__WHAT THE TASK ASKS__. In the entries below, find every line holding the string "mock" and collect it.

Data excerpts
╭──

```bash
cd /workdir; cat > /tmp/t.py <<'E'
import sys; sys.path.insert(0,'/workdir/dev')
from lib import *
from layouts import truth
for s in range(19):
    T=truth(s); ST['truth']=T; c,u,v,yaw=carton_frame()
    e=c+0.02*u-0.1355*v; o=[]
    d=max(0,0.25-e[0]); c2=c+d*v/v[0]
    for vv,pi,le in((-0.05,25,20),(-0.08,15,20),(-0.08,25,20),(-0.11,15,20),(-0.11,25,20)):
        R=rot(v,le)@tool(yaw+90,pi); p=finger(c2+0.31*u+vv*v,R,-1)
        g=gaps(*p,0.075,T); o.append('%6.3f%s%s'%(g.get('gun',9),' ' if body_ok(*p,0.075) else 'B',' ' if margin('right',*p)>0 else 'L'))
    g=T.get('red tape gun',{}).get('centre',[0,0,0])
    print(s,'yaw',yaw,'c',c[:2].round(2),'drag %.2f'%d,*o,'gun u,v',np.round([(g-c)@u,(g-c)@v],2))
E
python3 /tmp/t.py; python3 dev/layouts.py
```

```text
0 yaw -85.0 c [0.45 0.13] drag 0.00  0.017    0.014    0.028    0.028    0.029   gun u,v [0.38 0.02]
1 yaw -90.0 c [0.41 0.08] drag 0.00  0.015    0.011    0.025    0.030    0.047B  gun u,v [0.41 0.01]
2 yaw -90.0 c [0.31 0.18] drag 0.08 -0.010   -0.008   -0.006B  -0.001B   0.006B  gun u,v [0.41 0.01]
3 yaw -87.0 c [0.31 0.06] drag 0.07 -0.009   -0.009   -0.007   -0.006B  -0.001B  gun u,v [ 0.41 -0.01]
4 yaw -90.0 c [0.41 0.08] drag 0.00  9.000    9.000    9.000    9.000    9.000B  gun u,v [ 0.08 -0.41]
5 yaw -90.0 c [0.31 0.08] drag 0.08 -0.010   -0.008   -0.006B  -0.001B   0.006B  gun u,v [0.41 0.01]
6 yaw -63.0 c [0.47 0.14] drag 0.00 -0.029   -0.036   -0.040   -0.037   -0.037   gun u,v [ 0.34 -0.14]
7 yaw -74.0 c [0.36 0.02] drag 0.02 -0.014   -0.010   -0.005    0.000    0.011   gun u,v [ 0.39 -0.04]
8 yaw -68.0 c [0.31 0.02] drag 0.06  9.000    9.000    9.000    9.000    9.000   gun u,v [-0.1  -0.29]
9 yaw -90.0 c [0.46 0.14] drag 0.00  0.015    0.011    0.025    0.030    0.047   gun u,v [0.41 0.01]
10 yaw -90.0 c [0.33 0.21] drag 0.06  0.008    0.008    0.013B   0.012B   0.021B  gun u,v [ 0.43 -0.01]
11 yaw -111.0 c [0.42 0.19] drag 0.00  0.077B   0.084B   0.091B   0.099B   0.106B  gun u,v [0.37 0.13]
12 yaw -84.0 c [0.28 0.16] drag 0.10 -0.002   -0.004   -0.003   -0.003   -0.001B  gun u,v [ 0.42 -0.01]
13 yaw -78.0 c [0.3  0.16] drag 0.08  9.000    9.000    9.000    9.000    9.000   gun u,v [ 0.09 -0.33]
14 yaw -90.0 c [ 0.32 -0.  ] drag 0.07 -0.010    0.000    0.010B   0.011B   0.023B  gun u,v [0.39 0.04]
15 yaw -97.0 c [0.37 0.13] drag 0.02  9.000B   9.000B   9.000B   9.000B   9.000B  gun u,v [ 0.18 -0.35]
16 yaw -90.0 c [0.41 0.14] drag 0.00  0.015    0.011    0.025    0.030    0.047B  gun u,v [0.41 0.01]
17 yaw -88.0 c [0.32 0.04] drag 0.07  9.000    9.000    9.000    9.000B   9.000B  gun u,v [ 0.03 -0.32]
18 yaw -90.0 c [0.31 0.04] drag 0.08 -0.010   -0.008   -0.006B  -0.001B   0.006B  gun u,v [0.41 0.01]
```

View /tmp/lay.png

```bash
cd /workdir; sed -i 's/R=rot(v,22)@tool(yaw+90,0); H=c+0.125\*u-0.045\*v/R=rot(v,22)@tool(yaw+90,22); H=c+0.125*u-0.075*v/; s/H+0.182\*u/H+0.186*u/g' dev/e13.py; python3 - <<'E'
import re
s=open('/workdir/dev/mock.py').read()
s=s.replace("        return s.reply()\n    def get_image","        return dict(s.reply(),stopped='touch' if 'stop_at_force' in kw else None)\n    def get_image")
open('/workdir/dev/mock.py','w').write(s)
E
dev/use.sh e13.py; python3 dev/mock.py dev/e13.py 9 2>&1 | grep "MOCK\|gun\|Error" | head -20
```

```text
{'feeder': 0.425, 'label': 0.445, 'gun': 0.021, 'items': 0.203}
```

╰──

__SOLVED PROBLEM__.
s=open('/workdir/dev/mock.py').read()
open('/workdir/dev/mock.py','w').write(s)
dev/use.sh e13.py; python3 dev/mock.py dev/e13.py 9 2>&1 | grep "MOCK\|gun\|Error" | head -20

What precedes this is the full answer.